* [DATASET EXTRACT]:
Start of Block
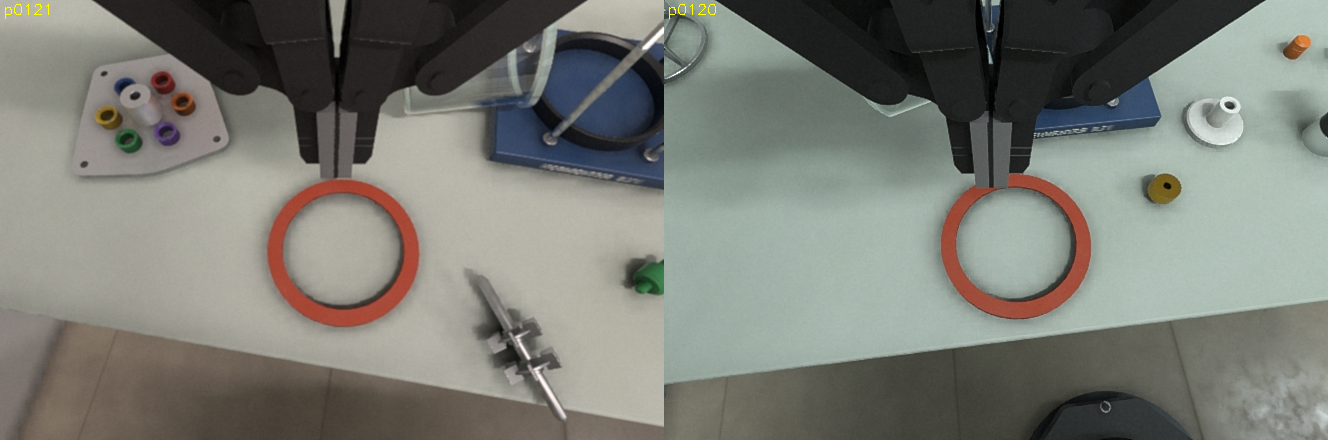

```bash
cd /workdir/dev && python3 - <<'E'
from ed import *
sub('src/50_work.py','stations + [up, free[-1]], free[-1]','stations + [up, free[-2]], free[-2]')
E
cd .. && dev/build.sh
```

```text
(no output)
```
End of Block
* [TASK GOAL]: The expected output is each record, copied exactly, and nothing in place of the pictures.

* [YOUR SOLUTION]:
```bash
cd /workdir/dev && python3 - <<'E'
from ed import *
sub('src/50_work.py','stations + [up, free[-1]], free[-1]','stations + [up, free[-2]], free[-2]')
E
cd .. && dev/build.sh
```

```text
(no output)
```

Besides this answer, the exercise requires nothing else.